I have to take responsibility for my own happiness. This isn't just a social-distancing thing, of course, but this time has been a huge reminder of that. We are all going to have our own narrative when we look back on this time and so far I can say that I've struggled, but I've worked hard to make it the best that I can, for both me and Sawyer. There are days where I feel like I should get a trophy for getting up and getting Sawyer his morning bagel-cereal combo or a medal for keeping the house clean and dinners made, but no one is going to thank me or send accolades. And it's not even that I need that much validation, it's just that sometimes doing the same thing over and over again doesn't really feel like auto-pilot, it feels exhausting. Luckily, after a walk and coffee I'm able to rally and knock out my to-do list, play with my kid, etc... But, again, it's on me. I listen to the Armchair Expert and they talk about having a list of things to do when you feel that happiness slipping away; it's my job that I use it to control how my day goes.

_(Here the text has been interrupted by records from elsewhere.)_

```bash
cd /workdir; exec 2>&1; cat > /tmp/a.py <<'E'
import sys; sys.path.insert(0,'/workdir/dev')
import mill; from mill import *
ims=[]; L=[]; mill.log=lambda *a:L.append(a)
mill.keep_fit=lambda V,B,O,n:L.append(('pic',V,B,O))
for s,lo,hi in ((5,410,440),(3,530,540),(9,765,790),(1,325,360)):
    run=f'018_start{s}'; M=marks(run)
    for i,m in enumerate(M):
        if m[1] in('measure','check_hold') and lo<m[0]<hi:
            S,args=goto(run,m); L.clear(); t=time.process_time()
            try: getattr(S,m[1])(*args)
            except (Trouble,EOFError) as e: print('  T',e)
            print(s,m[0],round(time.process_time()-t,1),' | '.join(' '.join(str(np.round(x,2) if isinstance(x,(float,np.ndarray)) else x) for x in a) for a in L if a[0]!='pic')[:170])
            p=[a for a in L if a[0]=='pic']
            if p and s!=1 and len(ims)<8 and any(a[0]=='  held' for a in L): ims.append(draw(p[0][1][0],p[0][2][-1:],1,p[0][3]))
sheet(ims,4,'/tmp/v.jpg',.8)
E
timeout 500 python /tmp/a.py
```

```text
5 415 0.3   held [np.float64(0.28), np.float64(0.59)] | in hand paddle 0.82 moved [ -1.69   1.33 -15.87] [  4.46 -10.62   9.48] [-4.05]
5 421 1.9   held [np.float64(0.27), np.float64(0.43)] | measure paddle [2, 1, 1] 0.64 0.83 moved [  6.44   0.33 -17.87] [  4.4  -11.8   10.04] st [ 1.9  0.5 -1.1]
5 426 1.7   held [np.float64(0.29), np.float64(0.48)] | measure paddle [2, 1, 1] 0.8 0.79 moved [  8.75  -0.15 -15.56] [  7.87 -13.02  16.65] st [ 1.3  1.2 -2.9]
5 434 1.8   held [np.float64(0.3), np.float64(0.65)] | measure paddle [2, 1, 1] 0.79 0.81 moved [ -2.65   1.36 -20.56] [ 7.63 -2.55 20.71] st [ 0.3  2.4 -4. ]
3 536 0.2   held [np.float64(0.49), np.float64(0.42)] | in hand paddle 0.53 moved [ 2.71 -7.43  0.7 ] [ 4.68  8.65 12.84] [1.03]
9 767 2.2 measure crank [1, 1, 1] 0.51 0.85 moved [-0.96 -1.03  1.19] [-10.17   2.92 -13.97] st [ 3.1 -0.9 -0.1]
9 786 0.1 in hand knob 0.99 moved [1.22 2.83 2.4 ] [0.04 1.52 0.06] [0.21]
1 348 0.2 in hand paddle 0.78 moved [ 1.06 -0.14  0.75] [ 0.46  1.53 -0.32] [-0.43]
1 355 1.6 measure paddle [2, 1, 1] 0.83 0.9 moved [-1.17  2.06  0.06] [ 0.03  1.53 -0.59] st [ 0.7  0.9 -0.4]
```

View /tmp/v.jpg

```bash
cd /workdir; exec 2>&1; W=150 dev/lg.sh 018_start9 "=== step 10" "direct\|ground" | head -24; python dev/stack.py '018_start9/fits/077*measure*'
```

I don't want to do house projects. I mean, who does, really, but I seriously don't feel like re-caulking the shower, touching up paint around the garage door or back cement wall, steam cleaning the carpets, or deep cleaning every room in the house (those are the things I had planned on). I mean, I will, hopefully, do all of these things before the summer is over, but I really don't want to. I also am very aware of my limitations as a homeowner- pardon my language, but I don't really know how to do shit.